Poolsideが「Laguna M.1」公開 — エージェントコーディングに特化した225B MoEモデル

コーディング特化型AI企業のPoolsideが、長時間のエージェントコーディングに最適化したオープンモデル「Laguna M.1」をApache 2.0ライセンスで公開した。

主なスペックは以下の通り:

  • アーキテクチャ: 70層のスパースMoE(Mixture of Experts)
  • パラメータ: 総計225B、アクティブ23B
  • エキスパート数: 256(top-k=16)
  • コンテキスト長: 256K
  • 推論とツール使用をインターリーブする設計で、長期的なコーディングタスクに強みを持つとされる

Poolsideはまた、Apple Silicon(M3 Max 128GB)上で3-bit MLXビルドを公開し、約26 tok/s、ピークメモリ約100GBで動作することを示した。高額なGPUクラスターがなくても、ローカル環境での実行が視野に入るサイズ感だ。

OpenAI Codexに「Record & Replay」追加 — 作業を一度見せるだけで自動化

OpenAIは6月18日、Codexの新機能「Record & Replay」を公開した。ユーザーがMac上で作業手順を一度実演すると、Codexがその操作を分析し、再利用可能なスキルとして記憶する仕組みだ。

いわば「やって見せるだけで自動化ができる」アプローチで、従来のような明示的なスクリプト記述やプロンプトチューニングを不要にする。AIが人間の作業パターンから学習し、再現可能な手順に変換する点が特徴的だ。

日本のITmediaも速報で伝えており、実用段階での注目度の高さがうかがえる。

エージェント開発ツールの競争激化 — Cursor、Claude Code、Devinも続々

Codexの新機能だけでなく、同日に複数の開発ツール企業がエージェント自動化機能を発表しており、市場の競争が急速に激化している。

Cursorは「/automate」機能をローンチした。自然言語でタスクを記述すると、Cursorがトリガー、指示、ツールを自動設定する。Slackの絵文字トリガーやGitHubトリガー、クラウドエージェントでのコンピュータ操作にも対応する。

Claude Code(Anthropic)は「Artifacts」機能を追加し、エージェントが作業中のコードを共有可能なライブページとして出力できるようになった。社内ではすでにアーキテクチャ変更の共有やプロトタイプ提示に活用されているという。

Devin(Cognition)は、コードレビュー機能に自動セキュリティレビューを統合した。また、AppSec領域での「発見」と「修正」の分断を埋める「Devin for Security」も展開しており、セキュリティレビューがエージェントの第一級タスクになりつつある。

これら一連の動きは、AI開発の中心が「モデル単体」から「モデル+ハーネス+メモリ+SCM」の統合システムへと明確に移行していることを示している。

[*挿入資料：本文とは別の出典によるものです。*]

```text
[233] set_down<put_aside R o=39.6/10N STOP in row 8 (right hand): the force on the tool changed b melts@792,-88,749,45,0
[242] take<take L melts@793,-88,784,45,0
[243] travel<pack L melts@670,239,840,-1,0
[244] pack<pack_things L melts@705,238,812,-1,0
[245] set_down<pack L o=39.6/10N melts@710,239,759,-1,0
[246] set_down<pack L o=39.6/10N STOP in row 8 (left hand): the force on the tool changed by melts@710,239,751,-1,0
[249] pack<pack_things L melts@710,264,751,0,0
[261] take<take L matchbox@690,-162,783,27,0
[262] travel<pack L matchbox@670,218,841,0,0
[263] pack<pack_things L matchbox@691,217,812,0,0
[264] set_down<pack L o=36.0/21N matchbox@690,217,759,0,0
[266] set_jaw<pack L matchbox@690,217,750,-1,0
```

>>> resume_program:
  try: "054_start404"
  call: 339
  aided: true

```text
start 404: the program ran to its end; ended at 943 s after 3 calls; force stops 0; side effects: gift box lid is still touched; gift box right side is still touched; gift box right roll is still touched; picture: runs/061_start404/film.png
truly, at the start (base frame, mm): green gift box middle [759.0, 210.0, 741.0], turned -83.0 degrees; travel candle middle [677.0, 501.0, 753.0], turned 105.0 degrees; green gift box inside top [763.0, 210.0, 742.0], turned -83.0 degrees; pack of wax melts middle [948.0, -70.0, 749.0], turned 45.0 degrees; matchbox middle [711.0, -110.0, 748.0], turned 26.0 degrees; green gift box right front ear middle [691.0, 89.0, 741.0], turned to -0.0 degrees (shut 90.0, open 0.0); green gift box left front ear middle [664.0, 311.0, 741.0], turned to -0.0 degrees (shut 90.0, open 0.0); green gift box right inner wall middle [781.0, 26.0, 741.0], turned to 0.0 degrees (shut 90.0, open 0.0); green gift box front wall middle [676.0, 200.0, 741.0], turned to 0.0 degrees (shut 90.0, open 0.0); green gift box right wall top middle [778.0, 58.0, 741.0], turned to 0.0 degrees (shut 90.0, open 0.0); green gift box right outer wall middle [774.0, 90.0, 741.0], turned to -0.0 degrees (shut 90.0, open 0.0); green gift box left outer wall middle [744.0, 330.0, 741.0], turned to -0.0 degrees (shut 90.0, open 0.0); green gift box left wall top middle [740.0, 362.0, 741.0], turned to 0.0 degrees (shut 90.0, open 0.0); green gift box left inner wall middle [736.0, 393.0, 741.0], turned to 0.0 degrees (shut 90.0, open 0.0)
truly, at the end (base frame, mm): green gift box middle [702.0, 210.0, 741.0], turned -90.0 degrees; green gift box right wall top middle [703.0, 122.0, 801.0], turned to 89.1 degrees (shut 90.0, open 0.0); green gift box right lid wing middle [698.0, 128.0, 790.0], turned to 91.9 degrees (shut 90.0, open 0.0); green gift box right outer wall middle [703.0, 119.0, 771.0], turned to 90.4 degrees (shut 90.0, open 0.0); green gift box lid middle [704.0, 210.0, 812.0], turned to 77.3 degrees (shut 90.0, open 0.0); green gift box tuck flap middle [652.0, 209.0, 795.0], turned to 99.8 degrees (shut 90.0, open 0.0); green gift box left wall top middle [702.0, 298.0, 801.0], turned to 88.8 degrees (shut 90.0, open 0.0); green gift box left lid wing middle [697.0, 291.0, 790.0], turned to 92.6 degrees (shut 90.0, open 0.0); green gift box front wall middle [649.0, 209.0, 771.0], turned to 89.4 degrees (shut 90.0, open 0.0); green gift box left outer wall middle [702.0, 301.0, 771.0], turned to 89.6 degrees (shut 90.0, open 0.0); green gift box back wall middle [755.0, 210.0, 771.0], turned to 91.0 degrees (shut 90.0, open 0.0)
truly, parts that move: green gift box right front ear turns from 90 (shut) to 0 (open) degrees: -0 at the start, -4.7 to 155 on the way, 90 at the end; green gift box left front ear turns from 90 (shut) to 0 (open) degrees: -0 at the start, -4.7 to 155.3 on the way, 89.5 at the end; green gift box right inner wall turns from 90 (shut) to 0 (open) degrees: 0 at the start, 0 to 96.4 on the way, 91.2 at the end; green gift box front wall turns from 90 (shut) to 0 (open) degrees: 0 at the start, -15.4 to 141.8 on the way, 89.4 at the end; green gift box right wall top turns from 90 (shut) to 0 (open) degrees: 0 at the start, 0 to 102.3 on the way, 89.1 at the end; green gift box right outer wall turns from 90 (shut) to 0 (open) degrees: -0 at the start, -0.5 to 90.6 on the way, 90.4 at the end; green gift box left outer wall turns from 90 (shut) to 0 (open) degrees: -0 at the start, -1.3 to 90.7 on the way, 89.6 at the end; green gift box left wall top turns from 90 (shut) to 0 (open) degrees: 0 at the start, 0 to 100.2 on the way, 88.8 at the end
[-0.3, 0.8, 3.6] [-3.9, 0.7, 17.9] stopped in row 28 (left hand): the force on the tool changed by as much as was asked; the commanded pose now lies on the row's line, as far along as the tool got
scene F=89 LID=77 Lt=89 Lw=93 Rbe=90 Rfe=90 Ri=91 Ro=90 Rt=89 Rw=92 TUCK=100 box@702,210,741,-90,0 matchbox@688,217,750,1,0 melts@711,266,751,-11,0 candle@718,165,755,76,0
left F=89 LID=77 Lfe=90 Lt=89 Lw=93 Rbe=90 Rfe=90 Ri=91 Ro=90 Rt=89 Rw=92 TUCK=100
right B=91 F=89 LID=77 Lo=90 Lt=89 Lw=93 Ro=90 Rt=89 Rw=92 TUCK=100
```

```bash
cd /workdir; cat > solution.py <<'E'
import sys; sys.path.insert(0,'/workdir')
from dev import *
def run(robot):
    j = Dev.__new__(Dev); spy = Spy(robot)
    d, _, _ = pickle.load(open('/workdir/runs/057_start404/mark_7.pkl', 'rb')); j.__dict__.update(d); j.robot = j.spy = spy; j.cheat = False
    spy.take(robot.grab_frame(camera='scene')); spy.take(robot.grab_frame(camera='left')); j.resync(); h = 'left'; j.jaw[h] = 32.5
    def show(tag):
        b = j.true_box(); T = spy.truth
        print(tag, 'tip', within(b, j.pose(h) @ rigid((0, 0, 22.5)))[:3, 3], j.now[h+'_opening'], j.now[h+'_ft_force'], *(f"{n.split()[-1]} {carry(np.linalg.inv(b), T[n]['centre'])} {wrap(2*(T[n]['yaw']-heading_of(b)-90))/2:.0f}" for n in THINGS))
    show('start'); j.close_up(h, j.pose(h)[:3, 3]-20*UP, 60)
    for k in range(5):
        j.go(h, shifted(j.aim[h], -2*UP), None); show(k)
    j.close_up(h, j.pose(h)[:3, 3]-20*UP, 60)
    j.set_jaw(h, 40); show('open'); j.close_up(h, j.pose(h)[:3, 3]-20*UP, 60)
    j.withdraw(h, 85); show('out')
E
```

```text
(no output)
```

Artificial Analysisが新ベンチマーク「AA-Briefcase」公開

評価機関のArtificial Analysisは、実際の知識労働を模した新ベンチマーク「AA-Briefcase」を公開した。複数週にわたるプロジェクト、数千の断片的入力、Slack・メール・ドキュメントのコーパスを扱い、財務モデルや取締役会資料の作成などを評価する、より現実に近い設計だ。

結果のハイライト:

モデル Elo タスクあたりコスト
Claude Fable 5 1587 $31.00
Opus 4.8 1356 $10.40
GLM-5.2 1266 $2.40
GPT-5.5 xhigh $3.68

最上位モデルでも全評価基準を満たしたのはわずか**3%**のタスクに留まっており、現実の長期タスクではまだ人間の介入が不可欠であることが浮き彫りになった。一方で、GLM-5.2は低コストながらトップクラスに肉薄しており、コストパフォーマンスの面で注目される。